祝儀袋の右上には、紅白の折形がついたものがあります。これが「のし」で、「のしあわび」の略です。日本の贈り物の由来は、神へのささげ物として、新鮮な肴(魚介類など)を供えるというところにあります。特にあわびは貴重品として扱われていました。しかし、本物のあわびを常に添えるというわけにもいかず、本物のあわびの肉を薄くそぎ、火のしを使って平らに伸ばしたものを代わりに使い、「肴も添えてお贈りいたします」という意味を表していました。のしの意味とは、「伸ばす」という意味も含まれており、慶事や縁談に関する祝い事には「縁を伸ばす」といういい意味で使われています。しかし、弔事やお見舞いでは、「引き延ばす」という意味を嫌うので、のしは使いません。また、贈り物が生ぐさものであるときは、中身と表につけた「のしあわび」の意味が重なってしまうので、のしはつけないとされています。

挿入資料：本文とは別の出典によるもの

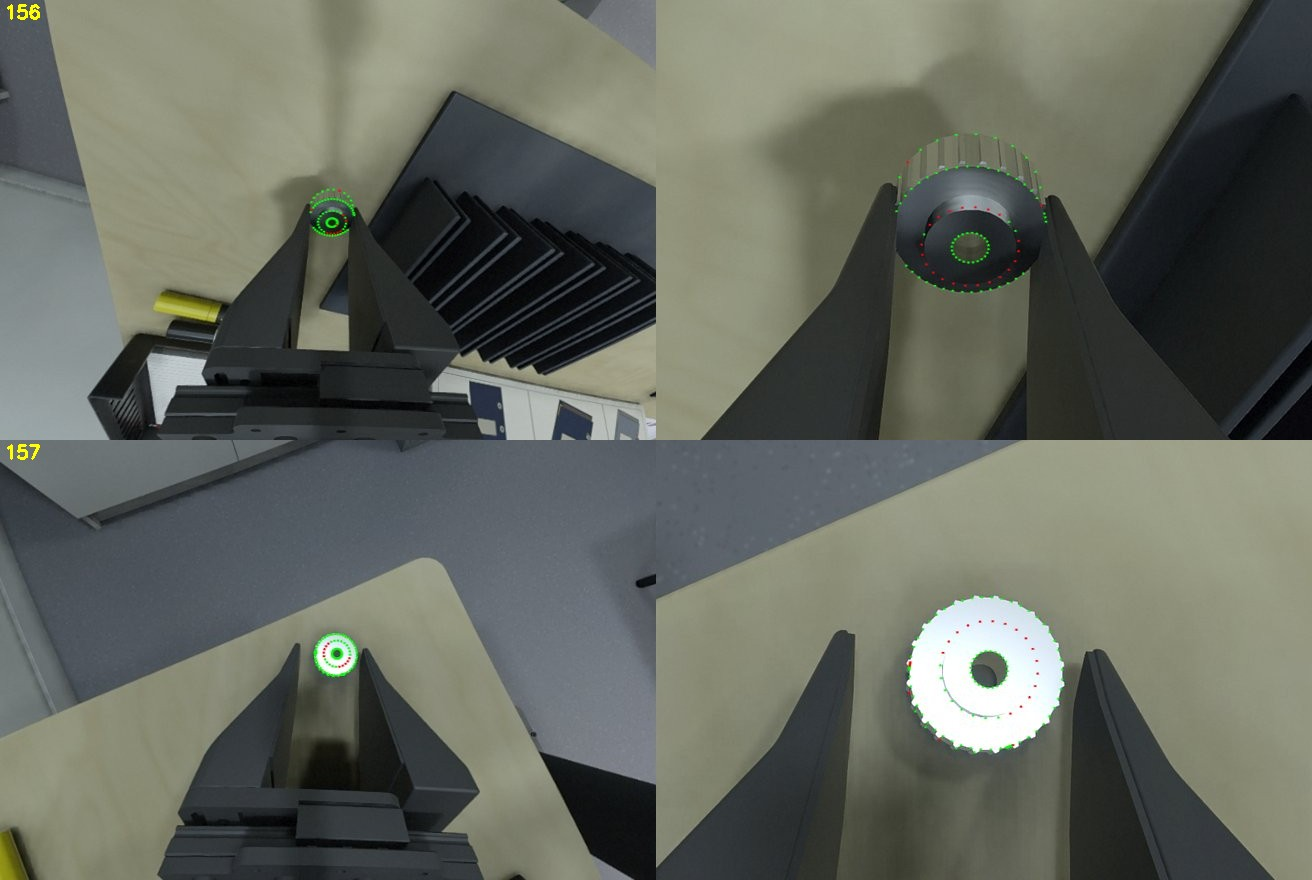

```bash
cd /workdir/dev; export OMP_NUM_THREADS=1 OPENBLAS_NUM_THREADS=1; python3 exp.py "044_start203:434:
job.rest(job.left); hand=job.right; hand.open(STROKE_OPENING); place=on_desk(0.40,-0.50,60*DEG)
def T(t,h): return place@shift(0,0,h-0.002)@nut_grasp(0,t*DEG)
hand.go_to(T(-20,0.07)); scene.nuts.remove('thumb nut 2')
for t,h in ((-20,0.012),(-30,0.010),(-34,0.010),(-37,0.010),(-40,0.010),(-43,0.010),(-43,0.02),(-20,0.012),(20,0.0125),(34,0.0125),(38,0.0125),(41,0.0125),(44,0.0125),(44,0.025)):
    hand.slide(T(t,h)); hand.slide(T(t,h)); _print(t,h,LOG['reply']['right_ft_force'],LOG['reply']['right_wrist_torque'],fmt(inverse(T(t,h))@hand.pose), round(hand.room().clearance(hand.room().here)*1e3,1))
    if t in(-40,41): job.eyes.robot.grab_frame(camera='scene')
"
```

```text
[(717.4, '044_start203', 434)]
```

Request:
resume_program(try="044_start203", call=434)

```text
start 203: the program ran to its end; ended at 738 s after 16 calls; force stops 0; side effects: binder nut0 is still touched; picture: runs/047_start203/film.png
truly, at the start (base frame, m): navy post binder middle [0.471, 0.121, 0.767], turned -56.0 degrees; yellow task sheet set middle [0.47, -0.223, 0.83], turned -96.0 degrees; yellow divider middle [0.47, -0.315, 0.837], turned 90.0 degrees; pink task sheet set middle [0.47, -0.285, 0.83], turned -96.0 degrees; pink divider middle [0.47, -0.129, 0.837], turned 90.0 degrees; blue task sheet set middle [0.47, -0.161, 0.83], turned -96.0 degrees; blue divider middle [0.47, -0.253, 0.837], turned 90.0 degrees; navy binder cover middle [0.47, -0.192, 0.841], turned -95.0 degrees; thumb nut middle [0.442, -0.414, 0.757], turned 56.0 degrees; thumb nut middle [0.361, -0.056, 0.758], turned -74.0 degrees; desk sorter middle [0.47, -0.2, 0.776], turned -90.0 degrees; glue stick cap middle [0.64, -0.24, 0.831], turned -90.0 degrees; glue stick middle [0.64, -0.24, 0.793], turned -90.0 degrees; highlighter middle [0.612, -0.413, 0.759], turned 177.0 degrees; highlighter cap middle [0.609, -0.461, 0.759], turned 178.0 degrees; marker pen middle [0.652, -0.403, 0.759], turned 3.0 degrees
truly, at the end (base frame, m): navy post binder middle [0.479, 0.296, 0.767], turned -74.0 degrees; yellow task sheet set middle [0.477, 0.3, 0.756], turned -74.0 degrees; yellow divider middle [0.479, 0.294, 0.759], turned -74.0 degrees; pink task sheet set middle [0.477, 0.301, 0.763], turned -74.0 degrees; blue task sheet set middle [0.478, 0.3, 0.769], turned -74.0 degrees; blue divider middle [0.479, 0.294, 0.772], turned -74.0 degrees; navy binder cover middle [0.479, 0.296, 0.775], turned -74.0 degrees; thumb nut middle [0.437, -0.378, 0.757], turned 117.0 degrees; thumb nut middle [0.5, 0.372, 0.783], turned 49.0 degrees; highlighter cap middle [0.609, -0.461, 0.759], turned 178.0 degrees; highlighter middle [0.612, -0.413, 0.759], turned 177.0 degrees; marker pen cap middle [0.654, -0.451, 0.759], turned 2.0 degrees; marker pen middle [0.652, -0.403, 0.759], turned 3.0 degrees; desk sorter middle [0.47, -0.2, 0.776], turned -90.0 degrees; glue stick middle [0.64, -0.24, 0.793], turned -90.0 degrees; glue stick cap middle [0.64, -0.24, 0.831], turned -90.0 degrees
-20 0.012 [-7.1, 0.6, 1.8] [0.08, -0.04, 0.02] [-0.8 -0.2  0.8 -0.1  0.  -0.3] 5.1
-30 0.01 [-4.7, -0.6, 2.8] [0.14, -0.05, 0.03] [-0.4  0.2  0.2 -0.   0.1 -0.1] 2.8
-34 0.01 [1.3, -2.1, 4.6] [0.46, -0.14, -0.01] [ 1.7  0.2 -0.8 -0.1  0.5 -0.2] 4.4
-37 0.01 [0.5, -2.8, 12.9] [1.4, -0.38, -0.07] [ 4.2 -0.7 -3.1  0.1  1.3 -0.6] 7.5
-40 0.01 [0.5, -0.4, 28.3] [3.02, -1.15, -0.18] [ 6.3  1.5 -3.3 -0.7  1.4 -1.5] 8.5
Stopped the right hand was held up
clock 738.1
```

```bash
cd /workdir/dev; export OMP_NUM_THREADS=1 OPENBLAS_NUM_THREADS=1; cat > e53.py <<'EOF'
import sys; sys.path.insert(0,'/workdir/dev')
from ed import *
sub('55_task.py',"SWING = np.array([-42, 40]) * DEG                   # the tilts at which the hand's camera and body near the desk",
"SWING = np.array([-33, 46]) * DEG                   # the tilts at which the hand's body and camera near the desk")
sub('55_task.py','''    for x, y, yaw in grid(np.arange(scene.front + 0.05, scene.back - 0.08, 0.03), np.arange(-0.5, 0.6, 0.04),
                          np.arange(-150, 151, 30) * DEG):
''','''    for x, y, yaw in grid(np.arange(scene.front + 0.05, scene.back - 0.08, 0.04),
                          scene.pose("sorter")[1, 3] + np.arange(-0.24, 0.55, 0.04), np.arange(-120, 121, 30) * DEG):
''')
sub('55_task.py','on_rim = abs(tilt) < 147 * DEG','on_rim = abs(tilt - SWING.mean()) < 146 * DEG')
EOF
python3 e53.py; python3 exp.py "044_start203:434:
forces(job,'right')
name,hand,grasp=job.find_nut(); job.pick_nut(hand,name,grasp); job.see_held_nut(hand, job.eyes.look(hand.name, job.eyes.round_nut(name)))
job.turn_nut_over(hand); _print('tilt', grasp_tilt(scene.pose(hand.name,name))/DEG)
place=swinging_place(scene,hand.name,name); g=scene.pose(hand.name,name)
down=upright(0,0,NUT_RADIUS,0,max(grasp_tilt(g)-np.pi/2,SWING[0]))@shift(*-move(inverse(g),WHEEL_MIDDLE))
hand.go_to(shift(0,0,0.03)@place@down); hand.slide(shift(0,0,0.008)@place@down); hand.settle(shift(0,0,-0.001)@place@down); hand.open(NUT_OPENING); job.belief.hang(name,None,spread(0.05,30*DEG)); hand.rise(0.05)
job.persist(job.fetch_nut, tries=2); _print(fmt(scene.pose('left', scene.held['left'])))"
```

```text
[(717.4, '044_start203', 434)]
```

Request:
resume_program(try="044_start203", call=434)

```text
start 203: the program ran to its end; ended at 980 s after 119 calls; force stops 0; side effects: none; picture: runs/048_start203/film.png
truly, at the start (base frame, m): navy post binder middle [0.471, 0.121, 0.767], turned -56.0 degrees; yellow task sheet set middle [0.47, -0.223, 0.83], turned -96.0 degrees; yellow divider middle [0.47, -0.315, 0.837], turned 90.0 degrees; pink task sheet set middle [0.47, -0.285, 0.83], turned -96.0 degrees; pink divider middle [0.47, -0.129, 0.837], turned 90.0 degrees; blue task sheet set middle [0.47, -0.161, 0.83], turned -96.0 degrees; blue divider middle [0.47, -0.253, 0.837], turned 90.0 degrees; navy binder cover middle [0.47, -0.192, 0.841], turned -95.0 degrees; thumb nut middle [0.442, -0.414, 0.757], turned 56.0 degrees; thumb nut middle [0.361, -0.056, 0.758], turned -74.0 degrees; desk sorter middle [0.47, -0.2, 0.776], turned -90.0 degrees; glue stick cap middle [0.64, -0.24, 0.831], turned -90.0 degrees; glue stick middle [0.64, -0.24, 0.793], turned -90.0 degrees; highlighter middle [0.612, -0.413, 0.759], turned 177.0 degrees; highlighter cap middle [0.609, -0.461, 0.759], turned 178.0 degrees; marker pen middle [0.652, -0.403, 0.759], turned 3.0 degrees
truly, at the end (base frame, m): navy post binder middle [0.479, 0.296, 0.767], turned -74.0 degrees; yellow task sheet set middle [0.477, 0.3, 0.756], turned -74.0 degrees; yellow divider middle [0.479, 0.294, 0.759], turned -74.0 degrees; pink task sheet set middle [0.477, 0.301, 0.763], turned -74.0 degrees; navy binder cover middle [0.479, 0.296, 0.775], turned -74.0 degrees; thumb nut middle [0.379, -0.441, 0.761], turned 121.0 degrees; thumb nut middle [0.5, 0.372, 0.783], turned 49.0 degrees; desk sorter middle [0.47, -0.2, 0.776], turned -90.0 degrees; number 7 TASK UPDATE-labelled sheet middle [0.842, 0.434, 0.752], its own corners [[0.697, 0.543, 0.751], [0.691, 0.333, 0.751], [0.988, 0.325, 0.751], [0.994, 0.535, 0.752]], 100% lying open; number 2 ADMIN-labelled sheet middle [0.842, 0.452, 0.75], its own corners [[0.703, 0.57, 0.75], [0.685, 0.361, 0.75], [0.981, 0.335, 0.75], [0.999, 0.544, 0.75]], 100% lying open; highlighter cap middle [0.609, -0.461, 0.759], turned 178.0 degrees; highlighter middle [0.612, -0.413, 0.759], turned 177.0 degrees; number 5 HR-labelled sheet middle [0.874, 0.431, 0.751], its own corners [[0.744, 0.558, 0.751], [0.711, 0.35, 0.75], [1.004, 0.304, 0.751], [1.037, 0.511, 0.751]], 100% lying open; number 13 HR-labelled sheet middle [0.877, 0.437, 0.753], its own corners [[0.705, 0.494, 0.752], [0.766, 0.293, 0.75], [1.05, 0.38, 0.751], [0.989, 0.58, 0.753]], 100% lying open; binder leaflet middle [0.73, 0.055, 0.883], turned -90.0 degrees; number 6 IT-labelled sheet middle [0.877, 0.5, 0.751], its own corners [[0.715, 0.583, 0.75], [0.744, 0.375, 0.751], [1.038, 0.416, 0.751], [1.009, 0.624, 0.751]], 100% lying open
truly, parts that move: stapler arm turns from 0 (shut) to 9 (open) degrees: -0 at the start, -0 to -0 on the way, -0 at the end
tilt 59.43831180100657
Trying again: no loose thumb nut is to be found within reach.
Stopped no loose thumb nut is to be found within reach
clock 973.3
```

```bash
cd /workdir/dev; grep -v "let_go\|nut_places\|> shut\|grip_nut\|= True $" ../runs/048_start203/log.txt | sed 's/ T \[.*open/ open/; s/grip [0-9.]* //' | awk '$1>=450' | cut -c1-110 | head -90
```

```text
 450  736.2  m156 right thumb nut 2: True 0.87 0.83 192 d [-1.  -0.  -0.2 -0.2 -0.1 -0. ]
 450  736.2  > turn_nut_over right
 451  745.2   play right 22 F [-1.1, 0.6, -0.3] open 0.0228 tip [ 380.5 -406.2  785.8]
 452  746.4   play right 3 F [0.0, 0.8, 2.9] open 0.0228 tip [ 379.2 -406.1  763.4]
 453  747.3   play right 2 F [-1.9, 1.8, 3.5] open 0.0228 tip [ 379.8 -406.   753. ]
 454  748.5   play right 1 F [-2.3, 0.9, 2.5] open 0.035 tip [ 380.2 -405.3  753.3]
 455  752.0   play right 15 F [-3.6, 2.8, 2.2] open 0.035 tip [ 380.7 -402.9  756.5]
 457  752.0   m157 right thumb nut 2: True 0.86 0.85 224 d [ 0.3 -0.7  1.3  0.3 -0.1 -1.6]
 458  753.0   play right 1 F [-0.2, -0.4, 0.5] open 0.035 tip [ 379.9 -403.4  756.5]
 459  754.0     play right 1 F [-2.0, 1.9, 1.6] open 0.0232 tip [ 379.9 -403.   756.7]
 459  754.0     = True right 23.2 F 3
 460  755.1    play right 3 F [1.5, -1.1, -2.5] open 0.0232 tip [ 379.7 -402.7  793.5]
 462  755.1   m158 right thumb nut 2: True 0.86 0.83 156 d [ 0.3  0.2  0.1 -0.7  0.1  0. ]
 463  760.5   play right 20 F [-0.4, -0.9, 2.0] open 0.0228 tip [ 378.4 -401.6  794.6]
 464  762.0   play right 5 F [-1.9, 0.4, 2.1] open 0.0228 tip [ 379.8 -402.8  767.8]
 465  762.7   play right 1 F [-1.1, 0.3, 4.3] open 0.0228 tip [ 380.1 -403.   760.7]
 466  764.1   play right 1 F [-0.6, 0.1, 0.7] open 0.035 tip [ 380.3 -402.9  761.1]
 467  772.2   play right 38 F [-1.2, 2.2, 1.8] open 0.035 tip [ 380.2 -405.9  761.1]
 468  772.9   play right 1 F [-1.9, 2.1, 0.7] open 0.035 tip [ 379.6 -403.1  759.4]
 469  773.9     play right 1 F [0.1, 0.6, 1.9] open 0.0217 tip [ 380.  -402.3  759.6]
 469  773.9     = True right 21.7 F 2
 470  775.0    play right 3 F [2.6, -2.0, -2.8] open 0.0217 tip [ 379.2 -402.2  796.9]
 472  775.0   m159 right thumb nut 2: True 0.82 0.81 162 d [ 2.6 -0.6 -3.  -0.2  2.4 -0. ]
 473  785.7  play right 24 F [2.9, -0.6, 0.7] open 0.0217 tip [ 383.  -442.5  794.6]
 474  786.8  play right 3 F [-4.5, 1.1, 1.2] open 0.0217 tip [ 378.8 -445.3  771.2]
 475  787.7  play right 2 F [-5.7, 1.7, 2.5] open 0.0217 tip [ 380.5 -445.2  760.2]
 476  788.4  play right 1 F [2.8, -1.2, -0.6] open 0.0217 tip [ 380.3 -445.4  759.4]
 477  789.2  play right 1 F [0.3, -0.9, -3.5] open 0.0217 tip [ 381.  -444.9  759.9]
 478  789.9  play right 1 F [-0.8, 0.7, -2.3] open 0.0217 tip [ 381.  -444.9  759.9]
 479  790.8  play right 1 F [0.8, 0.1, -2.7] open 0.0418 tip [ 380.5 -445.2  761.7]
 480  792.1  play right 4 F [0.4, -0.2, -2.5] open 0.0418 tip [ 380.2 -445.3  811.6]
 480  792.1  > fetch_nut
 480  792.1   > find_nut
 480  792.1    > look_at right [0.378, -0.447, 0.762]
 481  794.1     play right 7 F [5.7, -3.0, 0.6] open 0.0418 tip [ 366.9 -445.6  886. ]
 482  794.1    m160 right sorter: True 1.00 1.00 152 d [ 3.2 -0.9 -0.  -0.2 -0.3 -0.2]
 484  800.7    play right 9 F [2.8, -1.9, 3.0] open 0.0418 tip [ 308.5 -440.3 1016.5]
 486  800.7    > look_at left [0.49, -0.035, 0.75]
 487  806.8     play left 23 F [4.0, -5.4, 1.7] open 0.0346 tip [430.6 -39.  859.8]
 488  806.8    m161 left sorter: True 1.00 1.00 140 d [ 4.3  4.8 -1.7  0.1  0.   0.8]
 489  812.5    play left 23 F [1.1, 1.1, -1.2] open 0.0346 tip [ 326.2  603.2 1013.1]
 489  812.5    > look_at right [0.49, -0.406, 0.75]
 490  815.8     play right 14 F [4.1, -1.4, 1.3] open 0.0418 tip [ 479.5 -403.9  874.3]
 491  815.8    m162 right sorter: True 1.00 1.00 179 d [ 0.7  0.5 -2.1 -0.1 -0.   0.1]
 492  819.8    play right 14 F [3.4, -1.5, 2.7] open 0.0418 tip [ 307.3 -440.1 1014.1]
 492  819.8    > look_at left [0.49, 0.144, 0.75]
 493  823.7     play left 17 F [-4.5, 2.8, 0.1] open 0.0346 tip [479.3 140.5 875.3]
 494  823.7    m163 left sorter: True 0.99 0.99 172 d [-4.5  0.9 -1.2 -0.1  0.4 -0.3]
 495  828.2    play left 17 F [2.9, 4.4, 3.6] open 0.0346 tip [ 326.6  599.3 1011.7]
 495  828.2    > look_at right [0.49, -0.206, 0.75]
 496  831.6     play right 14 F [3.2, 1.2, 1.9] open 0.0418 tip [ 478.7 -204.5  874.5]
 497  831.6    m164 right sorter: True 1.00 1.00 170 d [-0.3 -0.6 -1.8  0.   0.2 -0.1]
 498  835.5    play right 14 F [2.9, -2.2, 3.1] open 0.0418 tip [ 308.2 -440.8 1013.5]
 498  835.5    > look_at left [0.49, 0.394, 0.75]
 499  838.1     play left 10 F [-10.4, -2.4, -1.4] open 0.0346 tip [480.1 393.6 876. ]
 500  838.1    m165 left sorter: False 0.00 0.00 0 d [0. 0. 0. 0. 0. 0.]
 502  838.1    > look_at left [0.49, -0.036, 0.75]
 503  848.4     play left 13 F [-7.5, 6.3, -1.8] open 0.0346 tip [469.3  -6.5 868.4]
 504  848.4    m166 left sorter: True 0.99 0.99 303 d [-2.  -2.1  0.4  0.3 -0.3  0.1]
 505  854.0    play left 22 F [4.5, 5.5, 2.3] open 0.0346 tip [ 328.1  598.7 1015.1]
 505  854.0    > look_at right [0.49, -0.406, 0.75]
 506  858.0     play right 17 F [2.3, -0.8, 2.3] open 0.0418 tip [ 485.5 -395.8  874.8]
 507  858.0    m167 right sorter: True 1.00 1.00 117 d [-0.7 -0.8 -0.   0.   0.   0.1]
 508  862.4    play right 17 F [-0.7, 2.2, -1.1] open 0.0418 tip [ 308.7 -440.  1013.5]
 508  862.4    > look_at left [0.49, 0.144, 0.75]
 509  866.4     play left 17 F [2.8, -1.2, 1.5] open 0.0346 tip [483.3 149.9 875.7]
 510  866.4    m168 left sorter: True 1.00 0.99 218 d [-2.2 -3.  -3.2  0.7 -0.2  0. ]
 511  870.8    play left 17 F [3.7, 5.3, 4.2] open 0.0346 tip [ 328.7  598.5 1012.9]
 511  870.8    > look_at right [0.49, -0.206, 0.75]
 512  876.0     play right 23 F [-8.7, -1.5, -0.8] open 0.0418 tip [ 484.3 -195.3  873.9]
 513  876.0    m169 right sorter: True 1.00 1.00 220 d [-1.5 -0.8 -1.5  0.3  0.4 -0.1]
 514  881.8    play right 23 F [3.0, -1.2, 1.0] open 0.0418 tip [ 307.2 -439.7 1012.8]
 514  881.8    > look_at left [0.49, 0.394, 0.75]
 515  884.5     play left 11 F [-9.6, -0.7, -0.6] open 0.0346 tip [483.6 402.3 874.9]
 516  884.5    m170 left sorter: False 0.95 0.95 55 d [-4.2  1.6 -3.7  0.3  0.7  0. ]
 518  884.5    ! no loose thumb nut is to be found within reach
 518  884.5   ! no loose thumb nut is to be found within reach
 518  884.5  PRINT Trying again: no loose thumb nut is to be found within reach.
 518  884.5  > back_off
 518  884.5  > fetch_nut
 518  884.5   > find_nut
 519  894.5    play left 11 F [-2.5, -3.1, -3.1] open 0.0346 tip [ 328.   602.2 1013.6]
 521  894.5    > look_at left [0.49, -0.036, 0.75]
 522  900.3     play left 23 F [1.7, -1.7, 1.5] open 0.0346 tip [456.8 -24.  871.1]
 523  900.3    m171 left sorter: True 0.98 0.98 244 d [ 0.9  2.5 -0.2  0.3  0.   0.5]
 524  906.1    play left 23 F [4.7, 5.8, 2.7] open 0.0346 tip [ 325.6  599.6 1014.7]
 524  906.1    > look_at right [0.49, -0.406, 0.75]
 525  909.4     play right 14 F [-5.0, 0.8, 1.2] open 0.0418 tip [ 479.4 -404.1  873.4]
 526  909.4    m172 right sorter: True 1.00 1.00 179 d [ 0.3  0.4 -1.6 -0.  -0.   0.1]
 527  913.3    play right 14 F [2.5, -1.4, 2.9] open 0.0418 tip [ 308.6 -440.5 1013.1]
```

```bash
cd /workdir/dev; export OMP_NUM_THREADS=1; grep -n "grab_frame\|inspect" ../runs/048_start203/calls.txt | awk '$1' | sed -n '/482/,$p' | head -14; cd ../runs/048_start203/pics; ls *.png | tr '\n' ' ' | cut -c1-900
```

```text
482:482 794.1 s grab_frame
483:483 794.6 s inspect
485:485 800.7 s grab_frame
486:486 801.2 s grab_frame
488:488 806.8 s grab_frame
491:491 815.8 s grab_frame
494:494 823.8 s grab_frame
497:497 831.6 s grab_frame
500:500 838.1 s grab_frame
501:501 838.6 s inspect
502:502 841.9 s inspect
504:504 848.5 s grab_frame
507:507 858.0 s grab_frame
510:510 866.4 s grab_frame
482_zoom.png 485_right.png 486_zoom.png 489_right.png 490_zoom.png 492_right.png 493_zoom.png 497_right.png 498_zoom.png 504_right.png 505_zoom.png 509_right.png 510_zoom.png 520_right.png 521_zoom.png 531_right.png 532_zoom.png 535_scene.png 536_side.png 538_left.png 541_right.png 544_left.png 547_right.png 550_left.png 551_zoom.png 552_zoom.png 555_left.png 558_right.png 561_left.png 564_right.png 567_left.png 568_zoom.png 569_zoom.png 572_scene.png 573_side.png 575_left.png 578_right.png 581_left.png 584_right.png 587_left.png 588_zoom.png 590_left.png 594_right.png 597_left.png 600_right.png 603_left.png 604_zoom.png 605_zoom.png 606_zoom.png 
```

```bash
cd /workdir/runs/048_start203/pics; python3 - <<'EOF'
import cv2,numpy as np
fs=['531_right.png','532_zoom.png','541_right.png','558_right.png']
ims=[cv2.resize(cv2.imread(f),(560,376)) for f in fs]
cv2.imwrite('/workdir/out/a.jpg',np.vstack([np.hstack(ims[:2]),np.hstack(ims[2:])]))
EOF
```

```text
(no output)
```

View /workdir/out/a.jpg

和服を着て階段を昇り降りするときは、挟に注意してください。とくに振り袖は、そのまま歩いていると、引きずりますから、振り袖は体の前で重ね、片手で少し持ち上げるようにしながら歩いてください。くれぐれも、せっかくの着物で階段の掃除をしているなんていうことにならないように。裾を汚さないためには、階段に向かって体を少し斜めにするとよいでしょう。そして両膝を離さないように意識しながら、内股で昇り降りすると、きれいです。昇るときは後ろの足のふくらはぎが見えないように注意したほうが上品。前足の爪先を浅くステップにかけたら、後ろの足を素早く上げるようにしてみましょう。一段昇り両足をそろえ、また一段昇るよう心がけてください。車の乗り降りは、「お尻から入って足から出る」と覚えておくと、優雅に見えます。これは洋服でも、和服でも同じです。まず乗るときは、お尻から入ってシートに浅めに腰かけます。そして頭を低くして体を車内に入れたら、体を回して正面を向きましょう。和服のときは、体を少し窓のほうに向けて座ると、帯が背もたれに当たりません。こうすると、自分がラクなだけでなく、帯がくずれる心配もありません。降りるときは、乗るときと逆の要領で、体を回して足の爪先を車の外に出し、それから頭を低くして、くぐるような姿勢で外に出ます。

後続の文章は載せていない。